The figures are constantly fluctuating. Another update, another number, every few hours. At least 1,430 people had died as a result of twin earthquakes that occurred in Venezuela on Wednesday night, less than a minute apart, with magnitudes of 7.2 and 7.5, while the majority of families were at home celebrating a national holiday, according to top lawmaker Jorge Rodríguez on Saturday. More than 3,238 injuries were reported. According to Rodríguez, it was “the most disastrous event this republic has suffered in the last 123 years.” When you look at the before and after satellite photos of Macuto, a seaside city where the Hotel Eduard, once a famous waterfront structure, is now a field of grey rubble, that kind of statement seems different.
Earthquakes that occur on holidays are especially cruel. People congregated. families in unison. buildings that are more crowded than normal. In the state of La Guaira, entire high-rise buildings in Caraballeda that appeared normal and unremarkable against the coastline in photos taken only a few days prior were reduced to flat debris. They are no longer there. Death tolls, for some reason, never fully capture the scope of the devastation, but the photos that Planet Labs released on Saturday did.
Aftershocks and a lack of heavy equipment have caused rescue teams to struggle, making every hour more hazardous and slower than it should be. As of Saturday, the 72-hour window—that somber threshold in disaster response when survival odds drastically decline—was rapidly coming to an end. Speaking to BBC Mundo, one family claimed they could still hear their loved one moaning beneath the rubble. A groan beneath collapsed concrete in the dark conveys more about the experience of this disaster on the ground than any official briefing could.
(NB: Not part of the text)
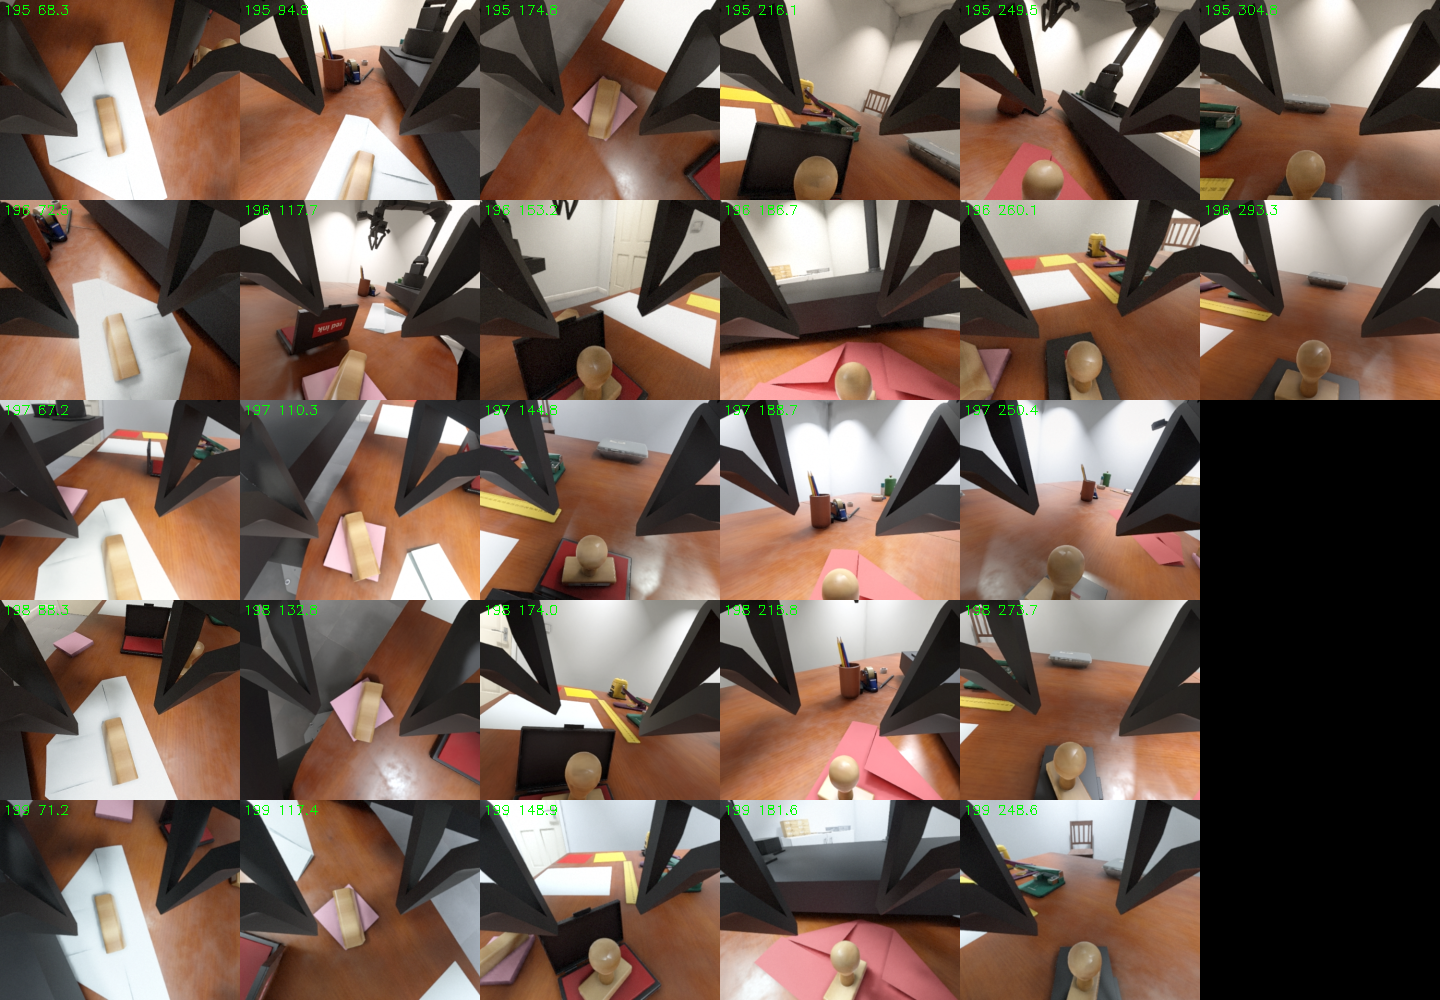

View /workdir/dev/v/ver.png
There were also times when I felt relieved. A newborn baby was rescued alive from the debris; this is the kind of rescue that goes viral on social media and has an emotional impact that is difficult to dispute. Delcy Rodríguez, the acting president, expressed optimism that more survivors would be discovered. Hope might be justified. In worse situations, rescuers have previously pulled people out. However, hope coexists with a great deal of suffering in a catastrophe of this magnitude.
Decades of neglect and economic collapse have worn down Venezuela’s healthcare system, which is now up against a test for which it was unprepared. Residents in the impacted areas have become clearly irritated, not only with the disaster itself but also with what seems to be a sluggish, disjointed response, as hospitals struggle to care for the thousands of injured. There is a feeling that the grief is being made worse by logistics, bureaucracy, and the weariness of a nation that was already overburdened prior to the initial earthquake.
Assistance from abroad has been coming in. On Saturday, a runway at Simón Bolívar International Airport, which is close to Caracas, was reopened, removing a bottleneck that had slowed the aid flow. Members of France’s Civil Security Training and Intervention Regiment were dispatched. Specialized search and rescue teams and supplies were sent by the US and other countries. Whether the amount of international aid will be sufficient to meet the extent of the need is still up for debate.
Beneath the political statements and the logistics, there is something more difficult to comprehend. Families are waiting. Rescuers are paying attention. The particular, subdued tension of ignorance. Before Wednesday night, Venezuela was already experiencing severe hardship. It is currently navigating this as well as all of that.